If you have two black and two white wires connected to outlets in your house you are headed for trouble, unless they are to seperate circuits to the outlets. And as stated before then the breakers need to be tied together. Daisy chaining outlets over time usually leads to an outlet failure and is against code in most areas.
Almost every outlet in a residential is going to have two black and two white. Dedicated circuits are only found in specific locations and rarely is an electrician going to pigtail in every box. So any outlet in series except the last one will have 4 wires.
If only using 2 wires on each outlet became standard practice the cheap pricks that made outlets would be scrambling to cut the cost of their outlets and save money by only including 2 screws. To date 2 screw outlets are the rarity and 4 screws are the most common. I’d expect to find all 4 used on most outlets.
My house was built (I assume to code) about 11 years ago, and all the outlets on a circuit are like this (connected in parallel). At my work, the electrician they hired years ago when they put on on of the additions just stripped off part of the insulation, bent the wire around the terminal and the continued on to the next outlet, all without cutting the wires. (But he did leave plenty of slack in the boxes to work with at a later time).
Most circuits should only be 15 amps, right? Why wouldn’t the cheap bastards just get rid of the screws entirely and use the plug-in terminals on the back?
Well, it’s a parallel circuit in the strict sense, but an electrician would still probably describe the outlets as being run in series. It’s not a series circuit, but the outlets aren’t in a star.
devices can be used in ways that are poor practice or in violation of rules.
duplex receptacles have 2 hot and 2 neutral terminals.
the configuration allows the receptacle to be wired to feed another receptacle (the receptacle acts as a splice for the next one). using it in that manner is not allowed in the USA for a multiwired circuit.
quality wiring is pigtailed and never back wired IMHO.
Some misunderstanding on my part. That would be a multiwire branch circuit. You can’t wire it in a way that device removal would break the neutral for the other circuit as it is a shared neutral. You could still include the outlet as a splice for the hot wire.

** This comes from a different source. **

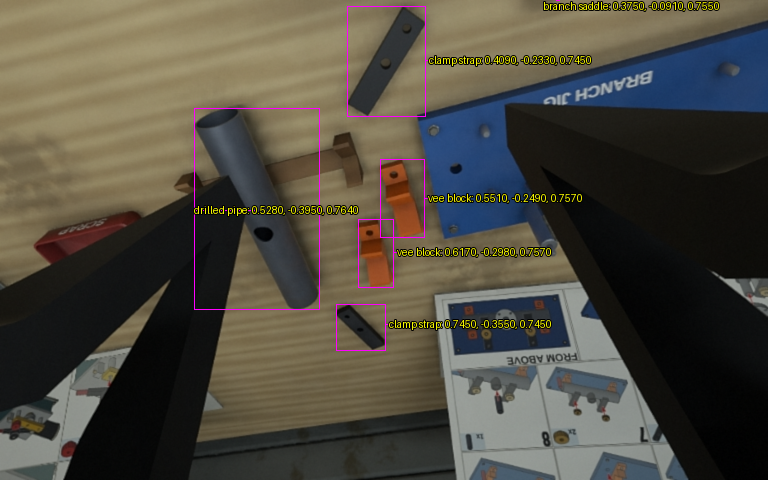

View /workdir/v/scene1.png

If you are running a standard circuit as almost all circuits in a residential are you aren’t dealing with multiwire branch circuits and 300.13B wouldn’t apply. You can use all 4 screws.
I’ve replaced enough burnt receptacles to never use those wretched things. They make a connection that’s good enough for a 60-watt light bulb, but it’s when someone plugs in a high-draw load like a clothes iron or a vacuum cleaner that 12+ amps are trying to flow through a point-contact and that connection gets hot and sooner or later fries to a crisp.

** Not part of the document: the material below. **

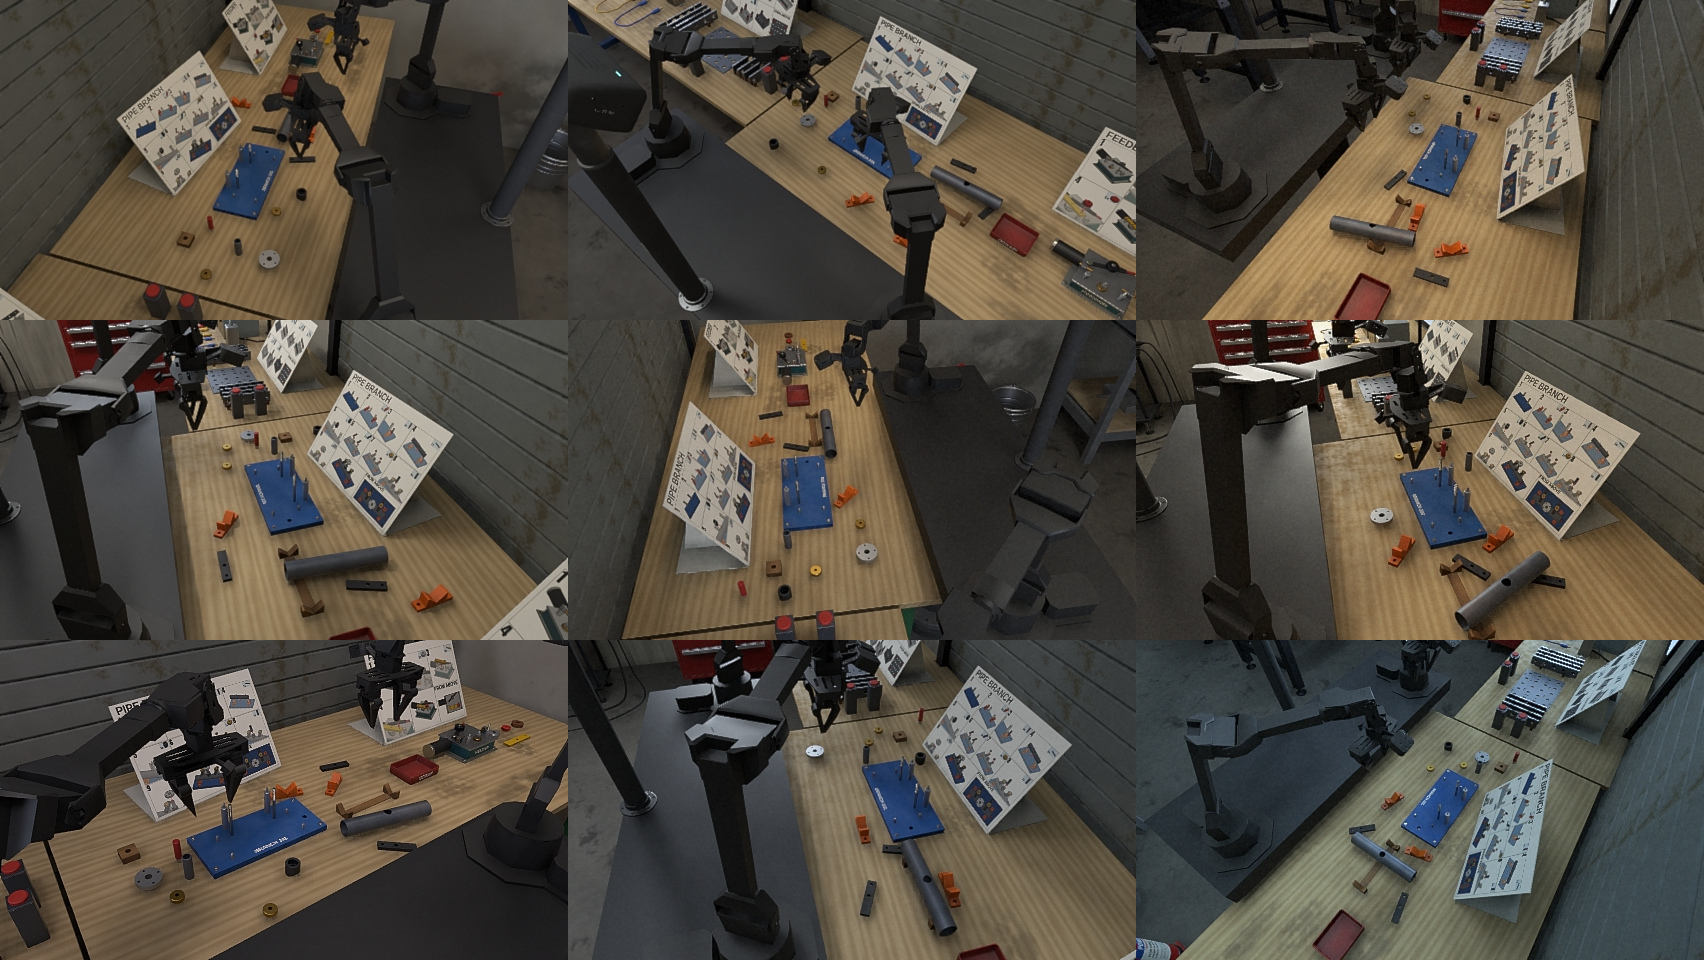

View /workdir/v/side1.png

For those who dont know, it’s not the voltage that will kill you it’s the amperage. Yes technically voltage does have current but for the most part amps do more damage than the actual voltage.
“It’s not the volts that kill you, it’s the amps” is a meaningless statement, because for any given resistance (such as the human body), there will be a 1 to 1 relationship between the two.
And it’s more accurate to say that it’s neither the volts nor the amps that kill you, but either the watts or the hertz.
I agree there is a one to one relationship between the voltage and the current through a human body but only if the voltage is measured while the current is flowing.
Most of the time, people measure voltage (EMF)in an open circuit and the actual current through the human body depends on the resistance of the human body AND the internal resistance of the source.
I agree watts maybe a better unit.
So a 50kV taser will give you a bad shock but a 50kV power line will fry you to char.
Funny story, I was having trouble with a 3way switch at our apt. The electrician hired by the complex was on property so I asked him to take a look at it. He launched right into it without flipping the breakers and seemed to be being less than careful.
I asked him if he wanted me to cut the power for him but he declined. Thinking he was being a bit sloppy I asked him if he ever got shocked. His answer?
I guess since electricity awakened this Frankenstein’s monster nine years dead, I’ll clarify, that we were talking cheap bastards eliminating extra screws. If they wanted to be really cheap, they could use the back terminals. Christ, I’d never buy that product.
To answer this just a little bit late. I don’t know the details, but from what he told me - the guys who wired the house originally switched the neutral and the live from the house feed (or maybe on one phase) so what everyone though was neutral was in fact the hot and vice versa. the subdivision wasn’t built by the brightest bulbs and had lots of problems.